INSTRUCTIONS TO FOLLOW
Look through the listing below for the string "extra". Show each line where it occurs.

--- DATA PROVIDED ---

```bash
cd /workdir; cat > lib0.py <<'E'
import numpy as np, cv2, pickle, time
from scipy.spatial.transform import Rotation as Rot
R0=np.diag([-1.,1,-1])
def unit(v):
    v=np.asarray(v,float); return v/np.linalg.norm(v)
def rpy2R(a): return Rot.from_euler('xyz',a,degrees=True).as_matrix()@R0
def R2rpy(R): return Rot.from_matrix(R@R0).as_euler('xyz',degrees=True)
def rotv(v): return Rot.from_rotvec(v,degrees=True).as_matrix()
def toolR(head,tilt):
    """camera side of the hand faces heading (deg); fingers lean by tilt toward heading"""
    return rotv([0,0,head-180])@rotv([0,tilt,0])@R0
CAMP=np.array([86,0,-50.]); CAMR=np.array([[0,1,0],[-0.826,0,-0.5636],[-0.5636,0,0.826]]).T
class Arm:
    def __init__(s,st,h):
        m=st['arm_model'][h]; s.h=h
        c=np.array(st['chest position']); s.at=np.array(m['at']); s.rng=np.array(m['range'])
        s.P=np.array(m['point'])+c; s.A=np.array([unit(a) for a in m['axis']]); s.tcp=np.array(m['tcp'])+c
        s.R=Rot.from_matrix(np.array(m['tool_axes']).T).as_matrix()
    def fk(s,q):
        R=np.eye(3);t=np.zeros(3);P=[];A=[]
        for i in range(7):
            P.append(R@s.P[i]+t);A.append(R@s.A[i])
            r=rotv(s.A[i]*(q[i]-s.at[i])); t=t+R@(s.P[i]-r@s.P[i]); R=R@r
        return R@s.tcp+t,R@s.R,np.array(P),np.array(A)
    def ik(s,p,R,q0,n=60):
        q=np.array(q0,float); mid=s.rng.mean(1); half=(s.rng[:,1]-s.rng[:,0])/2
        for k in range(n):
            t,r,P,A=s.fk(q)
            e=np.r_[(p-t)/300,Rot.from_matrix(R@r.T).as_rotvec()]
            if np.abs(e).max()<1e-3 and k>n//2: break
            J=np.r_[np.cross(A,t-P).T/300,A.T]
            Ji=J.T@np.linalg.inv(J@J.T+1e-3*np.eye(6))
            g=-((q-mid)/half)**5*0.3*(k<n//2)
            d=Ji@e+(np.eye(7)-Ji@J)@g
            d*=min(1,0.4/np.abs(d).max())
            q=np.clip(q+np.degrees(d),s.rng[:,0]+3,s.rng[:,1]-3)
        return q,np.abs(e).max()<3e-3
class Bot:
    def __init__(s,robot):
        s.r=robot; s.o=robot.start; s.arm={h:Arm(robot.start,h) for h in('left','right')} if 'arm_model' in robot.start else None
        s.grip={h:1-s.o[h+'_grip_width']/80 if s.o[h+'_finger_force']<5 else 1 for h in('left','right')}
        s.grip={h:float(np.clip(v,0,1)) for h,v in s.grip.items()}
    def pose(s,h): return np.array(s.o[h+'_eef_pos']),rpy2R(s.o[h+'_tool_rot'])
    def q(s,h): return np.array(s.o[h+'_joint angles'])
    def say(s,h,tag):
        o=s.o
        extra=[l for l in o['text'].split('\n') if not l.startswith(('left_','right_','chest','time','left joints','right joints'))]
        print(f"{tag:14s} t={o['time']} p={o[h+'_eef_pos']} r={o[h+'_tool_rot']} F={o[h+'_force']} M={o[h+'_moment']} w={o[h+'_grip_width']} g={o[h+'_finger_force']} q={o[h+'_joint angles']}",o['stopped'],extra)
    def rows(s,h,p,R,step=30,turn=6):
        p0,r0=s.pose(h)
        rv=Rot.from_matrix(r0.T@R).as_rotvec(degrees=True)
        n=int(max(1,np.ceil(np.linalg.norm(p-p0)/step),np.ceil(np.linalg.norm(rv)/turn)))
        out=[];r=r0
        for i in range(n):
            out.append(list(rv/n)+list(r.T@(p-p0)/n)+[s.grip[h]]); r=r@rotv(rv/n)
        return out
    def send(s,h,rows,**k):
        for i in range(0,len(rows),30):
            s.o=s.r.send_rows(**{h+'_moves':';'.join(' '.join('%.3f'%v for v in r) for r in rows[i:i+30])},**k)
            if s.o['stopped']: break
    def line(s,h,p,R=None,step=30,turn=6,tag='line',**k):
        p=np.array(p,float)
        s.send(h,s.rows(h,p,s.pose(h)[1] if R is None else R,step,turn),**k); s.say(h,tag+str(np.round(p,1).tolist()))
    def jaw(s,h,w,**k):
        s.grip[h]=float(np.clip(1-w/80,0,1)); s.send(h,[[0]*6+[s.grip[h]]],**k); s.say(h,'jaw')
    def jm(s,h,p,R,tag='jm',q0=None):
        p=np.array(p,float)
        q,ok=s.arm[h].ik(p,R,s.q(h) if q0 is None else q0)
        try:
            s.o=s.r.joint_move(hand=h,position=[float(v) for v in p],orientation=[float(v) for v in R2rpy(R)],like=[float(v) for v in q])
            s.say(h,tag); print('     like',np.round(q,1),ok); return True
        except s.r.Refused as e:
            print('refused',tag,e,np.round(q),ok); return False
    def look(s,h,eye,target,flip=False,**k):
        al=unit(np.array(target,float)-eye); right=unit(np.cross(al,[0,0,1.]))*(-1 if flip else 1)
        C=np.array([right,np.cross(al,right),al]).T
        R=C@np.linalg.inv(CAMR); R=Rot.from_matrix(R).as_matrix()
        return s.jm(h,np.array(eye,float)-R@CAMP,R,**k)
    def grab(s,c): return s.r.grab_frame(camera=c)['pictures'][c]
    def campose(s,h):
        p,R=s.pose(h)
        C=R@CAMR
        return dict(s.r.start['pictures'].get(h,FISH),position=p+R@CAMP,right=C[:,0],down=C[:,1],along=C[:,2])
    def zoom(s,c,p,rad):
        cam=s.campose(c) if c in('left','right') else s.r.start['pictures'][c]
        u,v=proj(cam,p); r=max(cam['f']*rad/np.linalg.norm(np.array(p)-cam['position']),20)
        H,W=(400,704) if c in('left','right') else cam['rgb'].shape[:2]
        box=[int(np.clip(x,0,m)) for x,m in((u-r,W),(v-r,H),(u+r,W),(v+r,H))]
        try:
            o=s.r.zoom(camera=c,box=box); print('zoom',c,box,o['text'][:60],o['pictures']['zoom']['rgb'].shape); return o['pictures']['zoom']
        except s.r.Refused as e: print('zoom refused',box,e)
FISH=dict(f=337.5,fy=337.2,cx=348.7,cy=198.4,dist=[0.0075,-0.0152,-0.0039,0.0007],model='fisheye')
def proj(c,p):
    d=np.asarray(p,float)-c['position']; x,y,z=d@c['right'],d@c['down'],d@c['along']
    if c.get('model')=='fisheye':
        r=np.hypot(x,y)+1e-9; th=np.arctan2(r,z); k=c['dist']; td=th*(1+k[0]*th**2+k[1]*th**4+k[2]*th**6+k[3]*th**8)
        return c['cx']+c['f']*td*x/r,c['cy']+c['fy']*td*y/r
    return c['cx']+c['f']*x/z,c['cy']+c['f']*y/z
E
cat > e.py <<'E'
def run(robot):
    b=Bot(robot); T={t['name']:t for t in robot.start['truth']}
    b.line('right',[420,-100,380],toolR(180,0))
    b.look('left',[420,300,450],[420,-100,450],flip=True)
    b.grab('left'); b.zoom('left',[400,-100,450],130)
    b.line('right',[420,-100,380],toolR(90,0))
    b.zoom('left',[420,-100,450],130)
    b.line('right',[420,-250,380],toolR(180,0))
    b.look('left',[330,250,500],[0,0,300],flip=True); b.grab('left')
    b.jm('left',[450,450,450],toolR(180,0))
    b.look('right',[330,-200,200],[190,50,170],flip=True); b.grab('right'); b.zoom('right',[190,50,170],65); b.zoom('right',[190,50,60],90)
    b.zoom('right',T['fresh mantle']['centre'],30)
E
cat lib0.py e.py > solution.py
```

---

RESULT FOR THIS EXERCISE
        extra=[l for l in o['text'].split('\n') if not l.startswith(('left_','right_','chest','time','left joints','right joints'))]
        print(f"{tag:14s} t={o['time']} p={o[h+'_eef_pos']} r={o[h+'_tool_rot']} F={o[h+'_force']} M={o[h+'_moment']} w={o[h+'_grip_width']} g={o[h+'_finger_force']} q={o[h+'_joint angles']}",o['stopped'],extra)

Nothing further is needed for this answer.